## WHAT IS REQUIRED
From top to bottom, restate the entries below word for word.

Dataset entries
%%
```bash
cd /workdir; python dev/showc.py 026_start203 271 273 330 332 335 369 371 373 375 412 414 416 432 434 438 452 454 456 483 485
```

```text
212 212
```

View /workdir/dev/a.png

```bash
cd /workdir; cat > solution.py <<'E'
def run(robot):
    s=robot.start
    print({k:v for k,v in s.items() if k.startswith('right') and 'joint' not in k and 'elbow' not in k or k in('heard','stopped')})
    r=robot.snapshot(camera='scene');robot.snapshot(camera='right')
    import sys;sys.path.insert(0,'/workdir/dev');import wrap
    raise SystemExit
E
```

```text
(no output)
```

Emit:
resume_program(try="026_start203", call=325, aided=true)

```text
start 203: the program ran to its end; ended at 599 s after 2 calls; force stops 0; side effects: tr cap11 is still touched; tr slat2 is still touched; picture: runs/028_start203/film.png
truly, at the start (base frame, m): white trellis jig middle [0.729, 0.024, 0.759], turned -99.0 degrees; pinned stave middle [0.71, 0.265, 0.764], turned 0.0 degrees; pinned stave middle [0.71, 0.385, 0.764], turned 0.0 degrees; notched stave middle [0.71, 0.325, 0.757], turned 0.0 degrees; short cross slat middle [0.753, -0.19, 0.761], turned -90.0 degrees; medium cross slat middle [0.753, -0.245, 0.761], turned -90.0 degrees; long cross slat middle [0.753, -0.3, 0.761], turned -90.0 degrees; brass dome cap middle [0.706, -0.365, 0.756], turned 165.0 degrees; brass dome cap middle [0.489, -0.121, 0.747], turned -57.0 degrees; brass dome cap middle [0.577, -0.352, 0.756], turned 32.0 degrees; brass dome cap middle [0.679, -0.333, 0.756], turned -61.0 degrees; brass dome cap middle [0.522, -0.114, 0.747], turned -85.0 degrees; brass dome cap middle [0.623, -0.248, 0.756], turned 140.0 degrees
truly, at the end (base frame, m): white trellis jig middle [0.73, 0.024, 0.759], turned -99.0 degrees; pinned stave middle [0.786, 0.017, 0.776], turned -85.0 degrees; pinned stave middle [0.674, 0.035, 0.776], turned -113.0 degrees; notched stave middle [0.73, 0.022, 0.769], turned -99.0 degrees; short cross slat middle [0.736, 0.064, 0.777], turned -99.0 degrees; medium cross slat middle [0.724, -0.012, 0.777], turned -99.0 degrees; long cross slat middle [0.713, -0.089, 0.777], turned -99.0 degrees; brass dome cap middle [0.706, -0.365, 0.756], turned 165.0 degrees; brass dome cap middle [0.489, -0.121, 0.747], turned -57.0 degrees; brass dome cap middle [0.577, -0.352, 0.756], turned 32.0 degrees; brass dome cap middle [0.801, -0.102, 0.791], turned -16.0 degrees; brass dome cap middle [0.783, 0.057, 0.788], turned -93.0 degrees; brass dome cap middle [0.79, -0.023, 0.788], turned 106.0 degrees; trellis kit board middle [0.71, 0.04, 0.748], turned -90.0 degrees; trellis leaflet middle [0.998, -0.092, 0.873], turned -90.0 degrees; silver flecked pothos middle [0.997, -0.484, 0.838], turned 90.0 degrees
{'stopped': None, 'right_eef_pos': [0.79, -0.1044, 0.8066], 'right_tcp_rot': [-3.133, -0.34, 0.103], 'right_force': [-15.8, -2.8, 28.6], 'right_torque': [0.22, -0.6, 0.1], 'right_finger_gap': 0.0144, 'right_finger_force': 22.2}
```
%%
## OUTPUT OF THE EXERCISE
```bash
cd /workdir; python dev/showc.py 026_start203 271 273 330 332 335 369 371 373 375 412 414 416 432 434 438 452 454 456 483 485
```

```text
212 212
```

View /workdir/dev/a.png

```bash
cd /workdir; cat > solution.py <<'E'
def run(robot):
    s=robot.start
    print({k:v for k,v in s.items() if k.startswith('right') and 'joint' not in k and 'elbow' not in k or k in('heard','stopped')})
    r=robot.snapshot(camera='scene');robot.snapshot(camera='right')
    import sys;sys.path.insert(0,'/workdir/dev');import wrap
    raise SystemExit
E
```

```text
(no output)
```

Emit:
resume_program(try="026_start203", call=325, aided=true)

```text
start 203: the program ran to its end; ended at 599 s after 2 calls; force stops 0; side effects: tr cap11 is still touched; tr slat2 is still touched; picture: runs/028_start203/film.png
truly, at the start (base frame, m): white trellis jig middle [0.729, 0.024, 0.759], turned -99.0 degrees; pinned stave middle [0.71, 0.265, 0.764], turned 0.0 degrees; pinned stave middle [0.71, 0.385, 0.764], turned 0.0 degrees; notched stave middle [0.71, 0.325, 0.757], turned 0.0 degrees; short cross slat middle [0.753, -0.19, 0.761], turned -90.0 degrees; medium cross slat middle [0.753, -0.245, 0.761], turned -90.0 degrees; long cross slat middle [0.753, -0.3, 0.761], turned -90.0 degrees; brass dome cap middle [0.706, -0.365, 0.756], turned 165.0 degrees; brass dome cap middle [0.489, -0.121, 0.747], turned -57.0 degrees; brass dome cap middle [0.577, -0.352, 0.756], turned 32.0 degrees; brass dome cap middle [0.679, -0.333, 0.756], turned -61.0 degrees; brass dome cap middle [0.522, -0.114, 0.747], turned -85.0 degrees; brass dome cap middle [0.623, -0.248, 0.756], turned 140.0 degrees
truly, at the end (base frame, m): white trellis jig middle [0.73, 0.024, 0.759], turned -99.0 degrees; pinned stave middle [0.786, 0.017, 0.776], turned -85.0 degrees; pinned stave middle [0.674, 0.035, 0.776], turned -113.0 degrees; notched stave middle [0.73, 0.022, 0.769], turned -99.0 degrees; short cross slat middle [0.736, 0.064, 0.777], turned -99.0 degrees; medium cross slat middle [0.724, -0.012, 0.777], turned -99.0 degrees; long cross slat middle [0.713, -0.089, 0.777], turned -99.0 degrees; brass dome cap middle [0.706, -0.365, 0.756], turned 165.0 degrees; brass dome cap middle [0.489, -0.121, 0.747], turned -57.0 degrees; brass dome cap middle [0.577, -0.352, 0.756], turned 32.0 degrees; brass dome cap middle [0.801, -0.102, 0.791], turned -16.0 degrees; brass dome cap middle [0.783, 0.057, 0.788], turned -93.0 degrees; brass dome cap middle [0.79, -0.023, 0.788], turned 106.0 degrees; trellis kit board middle [0.71, 0.04, 0.748], turned -90.0 degrees; trellis leaflet middle [0.998, -0.092, 0.873], turned -90.0 degrees; silver flecked pothos middle [0.997, -0.484, 0.838], turned 90.0 degrees
{'stopped': None, 'right_eef_pos': [0.79, -0.1044, 0.8066], 'right_tcp_rot': [-3.133, -0.34, 0.103], 'right_force': [-15.8, -2.8, 28.6], 'right_torque': [0.22, -0.6, 0.1], 'right_finger_gap': 0.0144, 'right_finger_force': 22.2}
```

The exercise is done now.